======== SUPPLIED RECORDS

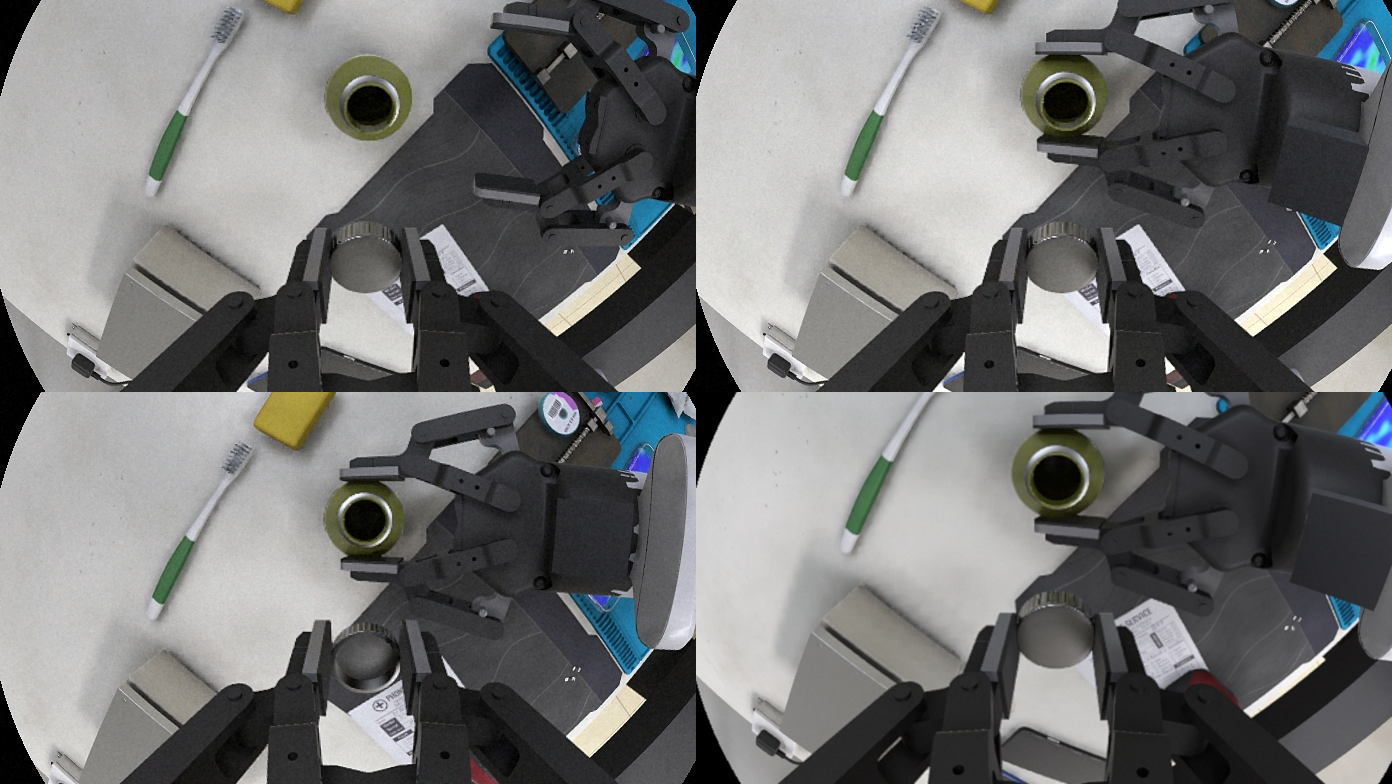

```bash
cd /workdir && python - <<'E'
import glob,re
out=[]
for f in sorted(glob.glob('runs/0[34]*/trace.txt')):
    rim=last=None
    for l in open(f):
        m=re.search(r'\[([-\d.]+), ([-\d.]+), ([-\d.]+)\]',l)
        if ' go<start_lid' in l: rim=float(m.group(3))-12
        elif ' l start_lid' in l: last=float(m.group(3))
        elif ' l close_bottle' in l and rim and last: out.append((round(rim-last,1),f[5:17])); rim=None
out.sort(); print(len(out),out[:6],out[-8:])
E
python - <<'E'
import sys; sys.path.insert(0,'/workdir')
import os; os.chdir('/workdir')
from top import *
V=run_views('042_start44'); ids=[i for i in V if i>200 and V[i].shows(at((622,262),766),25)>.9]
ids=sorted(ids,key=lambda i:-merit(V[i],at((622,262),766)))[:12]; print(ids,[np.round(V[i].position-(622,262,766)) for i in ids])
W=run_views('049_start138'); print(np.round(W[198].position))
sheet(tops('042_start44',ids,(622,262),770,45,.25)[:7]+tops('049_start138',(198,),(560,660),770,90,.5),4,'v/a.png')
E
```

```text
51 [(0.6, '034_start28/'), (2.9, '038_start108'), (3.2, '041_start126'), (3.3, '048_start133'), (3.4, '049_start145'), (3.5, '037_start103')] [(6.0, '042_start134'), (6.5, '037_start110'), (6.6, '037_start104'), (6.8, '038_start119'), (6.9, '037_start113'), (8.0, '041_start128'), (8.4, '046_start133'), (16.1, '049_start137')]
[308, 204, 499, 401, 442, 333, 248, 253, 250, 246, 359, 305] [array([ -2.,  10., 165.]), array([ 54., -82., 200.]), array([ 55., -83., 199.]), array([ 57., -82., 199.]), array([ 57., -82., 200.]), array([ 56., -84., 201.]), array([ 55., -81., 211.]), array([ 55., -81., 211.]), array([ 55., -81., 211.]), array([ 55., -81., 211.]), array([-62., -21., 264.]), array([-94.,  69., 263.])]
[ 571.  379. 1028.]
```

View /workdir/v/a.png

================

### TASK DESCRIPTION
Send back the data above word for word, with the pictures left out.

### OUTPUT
```bash
cd /workdir && python - <<'E'
import glob,re
out=[]
for f in sorted(glob.glob('runs/0[34]*/trace.txt')):
    rim=last=None
    for l in open(f):
        m=re.search(r'\[([-\d.]+), ([-\d.]+), ([-\d.]+)\]',l)
        if ' go<start_lid' in l: rim=float(m.group(3))-12
        elif ' l start_lid' in l: last=float(m.group(3))
        elif ' l close_bottle' in l and rim and last: out.append((round(rim-last,1),f[5:17])); rim=None
out.sort(); print(len(out),out[:6],out[-8:])
E
python - <<'E'
import sys; sys.path.insert(0,'/workdir')
import os; os.chdir('/workdir')
from top import *
V=run_views('042_start44'); ids=[i for i in V if i>200 and V[i].shows(at((622,262),766),25)>.9]
ids=sorted(ids,key=lambda i:-merit(V[i],at((622,262),766)))[:12]; print(ids,[np.round(V[i].position-(622,262,766)) for i in ids])
W=run_views('049_start138'); print(np.round(W[198].position))
sheet(tops('042_start44',ids,(622,262),770,45,.25)[:7]+tops('049_start138',(198,),(560,660),770,90,.5),4,'v/a.png')
E
```

```text
51 [(0.6, '034_start28/'), (2.9, '038_start108'), (3.2, '041_start126'), (3.3, '048_start133'), (3.4, '049_start145'), (3.5, '037_start103')] [(6.0, '042_start134'), (6.5, '037_start110'), (6.6, '037_start104'), (6.8, '038_start119'), (6.9, '037_start113'), (8.0, '041_start128'), (8.4, '046_start133'), (16.1, '049_start137')]
[308, 204, 499, 401, 442, 333, 248, 253, 250, 246, 359, 305] [array([ -2.,  10., 165.]), array([ 54., -82., 200.]), array([ 55., -83., 199.]), array([ 57., -82., 199.]), array([ 57., -82., 200.]), array([ 56., -84., 201.]), array([ 55., -81., 211.]), array([ 55., -81., 211.]), array([ 55., -81., 211.]), array([ 55., -81., 211.]), array([-62., -21., 264.]), array([-94.,  69., 263.])]
[ 571.  379. 1028.]
```

View /workdir/v/a.png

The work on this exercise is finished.